Dadaismus Is A Very Magic Fellow (Dada), Friday, 31 March 2006 16:20 (twenty years ago)

xpost - by 'necessarily' i meant: only x amount of minutes per any block of time. perhaps bad word choice, but those are the realities of media we're dealing with today. i still don't think neglecting coverage entirely is an appetizing alternative.

This means that his work is not so contextualised, and leaves more room for your own thoughts...

insanely OTM. my thoughts about his music exactly.

PeopleFunnyBoy (PeopleFunnyBoy), Friday, 31 March 2006 16:21 (twenty years ago)

You can do and say a lot in 9 mins 36 secs - for instance, you might be able to get the name one of his albums right and you might not say Jacques Brel was French

Dadaismus Is A Very Magic Fellow (Dada), Friday, 31 March 2006 16:24 (twenty years ago)

I mean if you want some in depth stuff, then probably Mixing It on R3 will do something or The Wire... but not BBC on prime time, they might pay lip service to it, but music is of such niche interest (ie- 99%of people will hate any given musical artist) that it seems unfair to delve into their work in the depth you are describing (as in it would obviously have consisted mainly of backstory and deal only briefly wih the new album...).

gek-opel, Friday, 31 March 2006 16:28 (twenty years ago)

Who said in-depth?
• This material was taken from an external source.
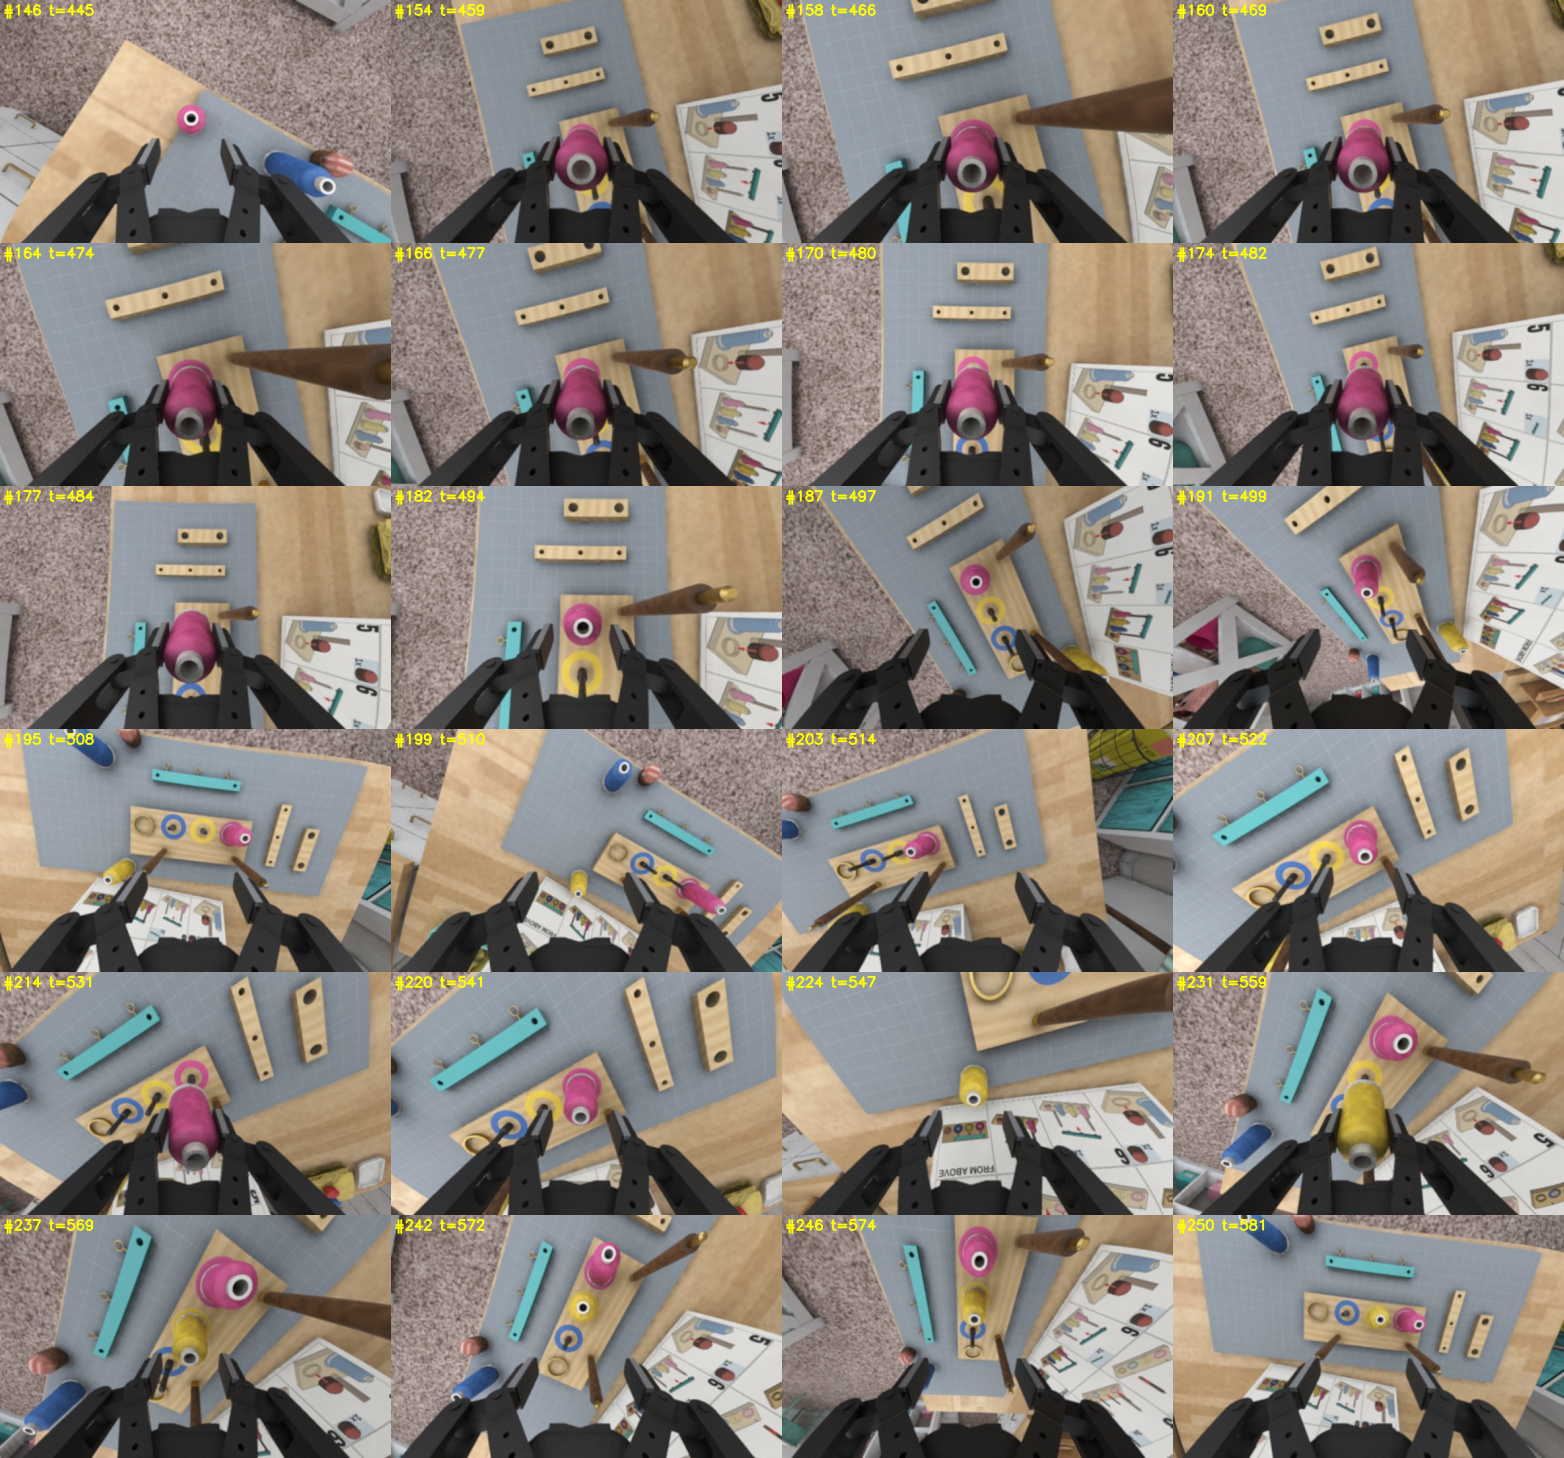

A ten minute piece on Scott Walker doesn't have to be lazy, sloppy and under-researched does it?

Dadaismus Is A Very Magic Fellow (Dada), Friday, 31 March 2006 16:31 (twenty years ago)

A ten minute piece on Scott Walker, by someone who actually knows who he is would be an improvement, no?

Dadaismus Is A Very Magic Fellow (Dada), Friday, 31 March 2006 16:32 (twenty years ago)

Yes, and probably one that focussed on just one aspect- interview, potted history, or talking heads wank-fest.

gek-opel, Friday, 31 March 2006 16:41 (twenty years ago)

No... I hope I didn't sound pedantic Dadaismus. The lyrics of Scott Walker's songs articulate feelings with the audio-visual not the literal. Over-anaylsis kills the mysterioso elements that make the work interesting. But that's not say that the work is not guided by a unifying set of precepts and moral intelligence (which I have outlined in a pevious post). He presents the work as Tableaux, whereby you can immerse yourself in a multiplicity of ways. As if you are looking at 5 different angles of a car crash.

You can choose to follow the " Cue" or not.